Credit: UCLA Athletics

Jaylen Hands Draft Profile

Breaking down the NBA potential of Jaylen Hands

Soph. 6’3″ 180 Point Guard UCLA DOB: 2/12/99
14.2 ppg 3.7 rpg 6.1 apg FG: 41.3% 3 PT: 37.3%

Click here for full stats

Recruiting Profile

Wingspan: 6’4″ 

NBA Comparison: Reggie Jackson

Strengths: Athleticism, Shot Creation, Setting Up Teammates, Speed

Weaknesses: Efficiency, Length, Turnovers, Strength

Hands came into college as a potential one and done candidate and he did declare for the draft after his freshman season, but decided to come back to school from the feedback he received. Having future NBA player Aaron Holiday on the roster last season led to Hands coming off of the bench for much of the season, and no doubt had an effect on his freshman numbers where he averaged 9.9 points, 4 rebounds, and 2.6 assists. In his second year on campus with playing his way into the first round becoming the goal, his numbers improved to 14.2 points, 3.7 rebounds, and 6.1 assists per game. Hands is most comfortable creating a shot off of the dribble, something that he has done at a high level in college. He is able to use his speed and quickness in the open court to be deadly on the fast break, both finishing around the basket and setting up teammates with an open shot. Most defenders have a tough time staying in front of Hands, and he should be able to get by defenders at the professional level from day one. Hands is an elite athlete who at 6’3″ can put a defender on a poster, and he has a flair for the dramatic that can lead to lead to highlight plays and some questionable decision making. As a passer he improved in an impressive way from his freshman to his sophomore season, and while adjusting to more of a play maker versus being a scorer is never a seamless transition, he projects as a solid passer at the professional level. 

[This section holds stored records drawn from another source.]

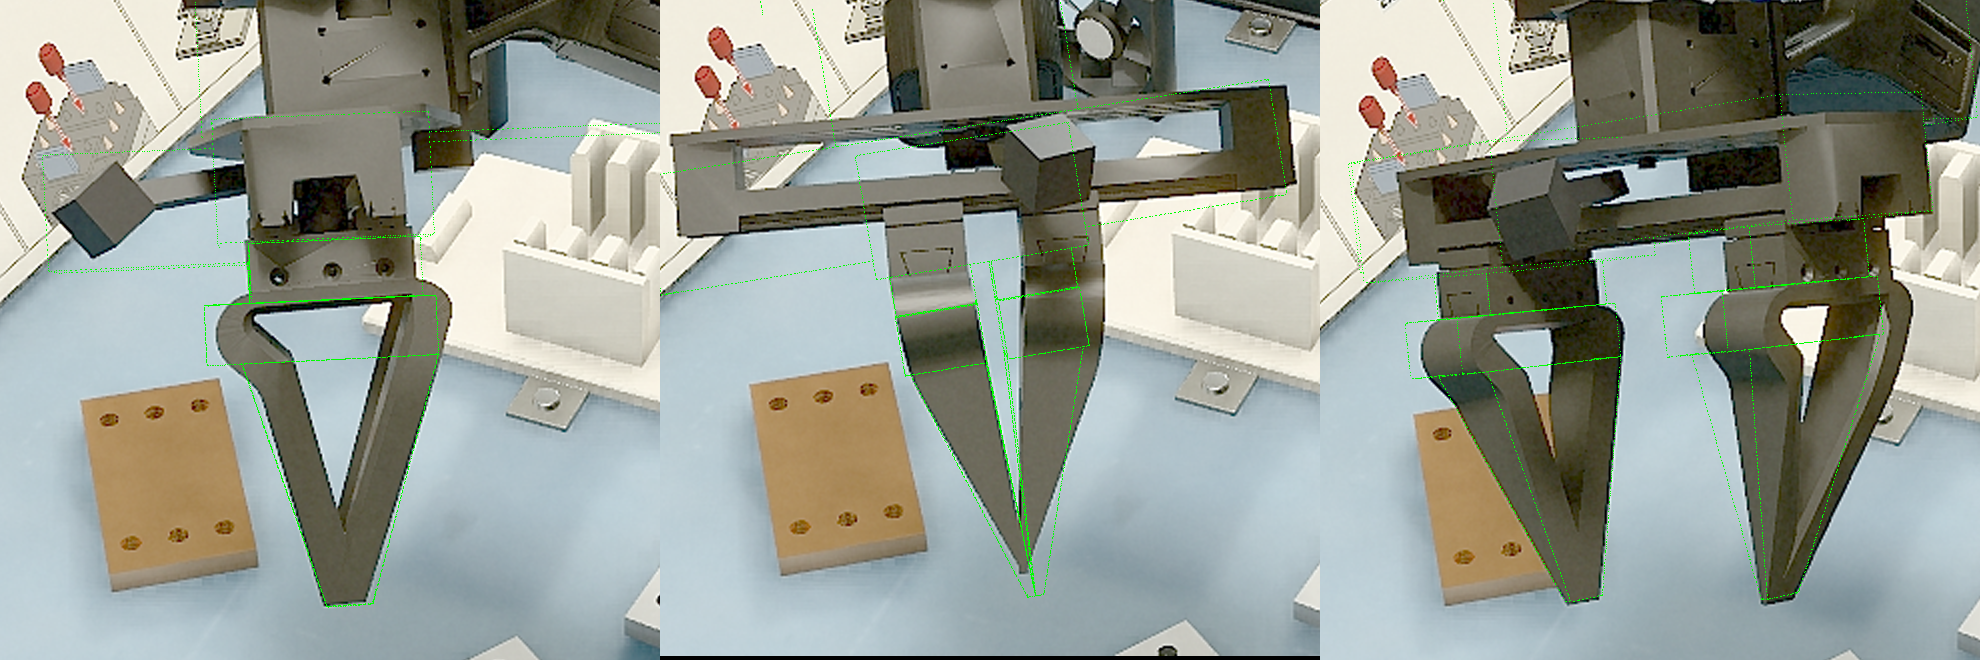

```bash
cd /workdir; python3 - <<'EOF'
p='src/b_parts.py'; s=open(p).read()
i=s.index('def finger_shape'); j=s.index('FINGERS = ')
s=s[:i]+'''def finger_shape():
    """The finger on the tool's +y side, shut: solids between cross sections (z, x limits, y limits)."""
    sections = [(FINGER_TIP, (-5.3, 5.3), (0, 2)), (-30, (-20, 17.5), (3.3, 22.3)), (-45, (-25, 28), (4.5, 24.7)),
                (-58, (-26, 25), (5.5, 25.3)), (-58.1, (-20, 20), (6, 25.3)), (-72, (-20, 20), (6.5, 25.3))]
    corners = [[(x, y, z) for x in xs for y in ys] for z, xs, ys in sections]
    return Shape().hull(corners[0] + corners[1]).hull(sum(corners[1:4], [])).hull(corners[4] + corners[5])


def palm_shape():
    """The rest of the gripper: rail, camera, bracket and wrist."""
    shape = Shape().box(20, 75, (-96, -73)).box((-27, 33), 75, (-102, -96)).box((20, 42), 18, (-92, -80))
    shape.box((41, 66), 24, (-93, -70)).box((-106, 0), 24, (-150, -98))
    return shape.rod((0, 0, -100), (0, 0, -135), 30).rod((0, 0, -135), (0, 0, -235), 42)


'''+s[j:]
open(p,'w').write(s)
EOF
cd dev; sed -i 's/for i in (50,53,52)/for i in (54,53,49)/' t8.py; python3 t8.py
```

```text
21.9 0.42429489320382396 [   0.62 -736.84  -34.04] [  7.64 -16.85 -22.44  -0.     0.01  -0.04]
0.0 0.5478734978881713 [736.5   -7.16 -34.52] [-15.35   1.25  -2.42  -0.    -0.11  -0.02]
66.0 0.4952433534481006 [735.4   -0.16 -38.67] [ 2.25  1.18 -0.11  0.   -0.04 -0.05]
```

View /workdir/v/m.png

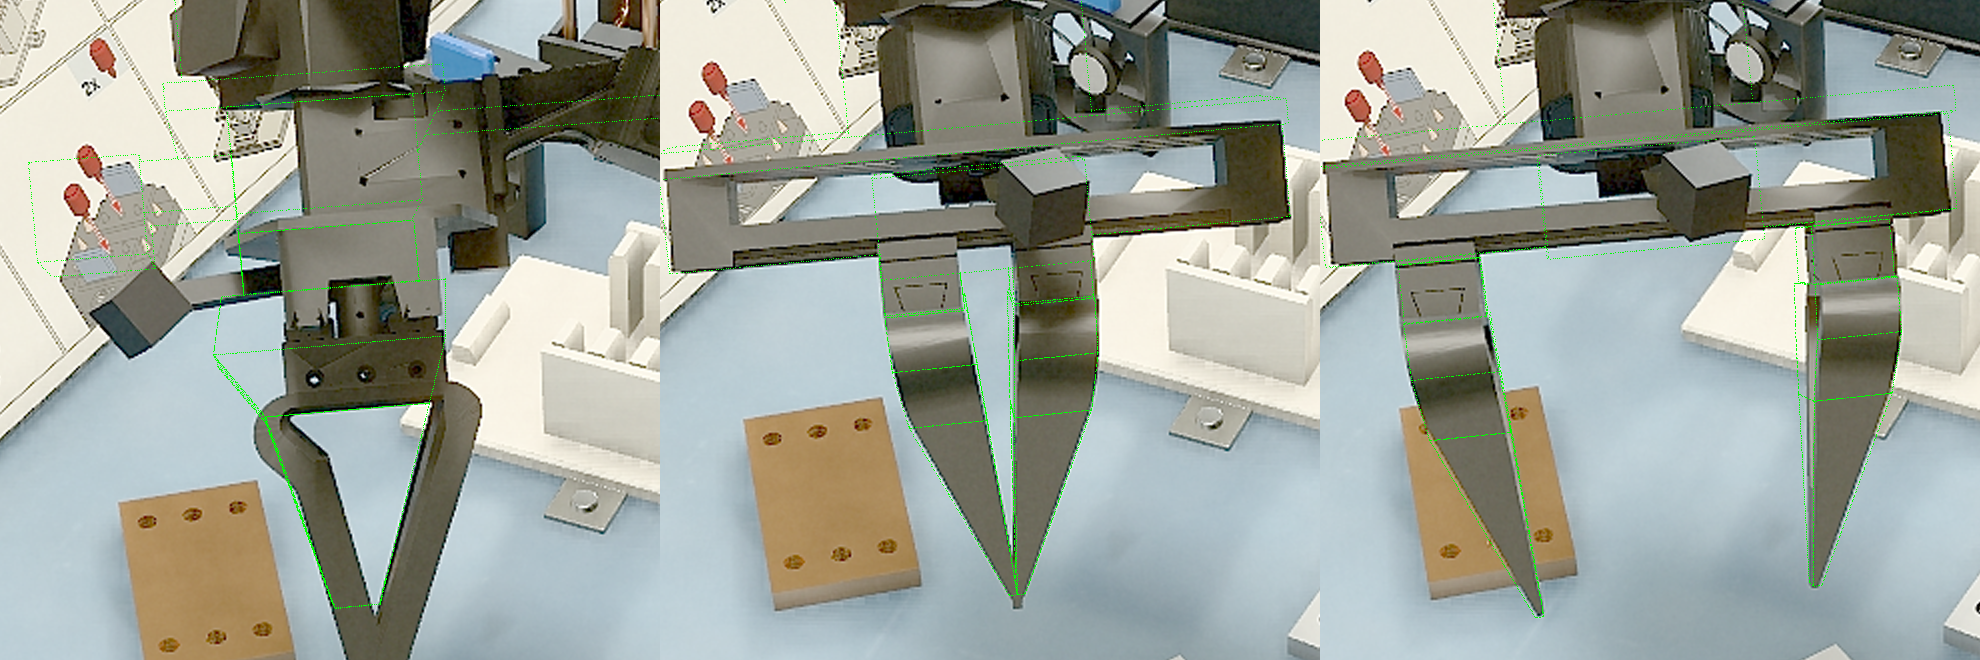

On the defensive side of the ball he has the potential to be a solid defender as a pro after averaging 1.3 steals per game, but as with most young players there will need to be some coaching involved for him to reach that potential. One intriguing aspect to his game is that with the increased usage he received as a sophomore his efficiency did not go down, however he does need to work on becoming a more consistent shooter. His athleticism and speed will allow him to get open looks from the start, but to stick as a pro he will need to shoot the ball with efficiency, and the signs point to him being able to do so. The mechanics on his shot are solid, and it is natural off of his hands which coupled with his 78% at the line would suggest he has room to grow. With the Pac 12 Conference being down as a whole, teams would have like to see Hands put up bigger numbers as a sophomore when his role increased. With that said, his numbers are not bad by any means, and it just puts teams in a position where they will be selecting Hands based off of his potential as much as his college production. His assist to turnover ratio could of been better, and turnovers were an issue at times so going forward his ball control will play a role in his professional future. He will need to add some strength to deal with bigger guards, and weighing just 180 pounds will put him on the lower end of NBA guards. 

Here is an example of his athleticism:

This gives you an idea of his ability to create and knock down an outside shot:

Hands is viewed as a potential second round pick, and he could possibly go undrafted. He fully intends to stay in the draft, so if a team is to select him they are banking on his game evolving with the hope of him playing to his potential. His ceiling as professional is a starter level point guard that can score at a high level, and lead an offense. The worst case scenario for Hands is that he is unable to be effective enough as an efficient point guard struggling with his shot, finding a spot in the G League or overseas after getting his chance at sticking in the NBA.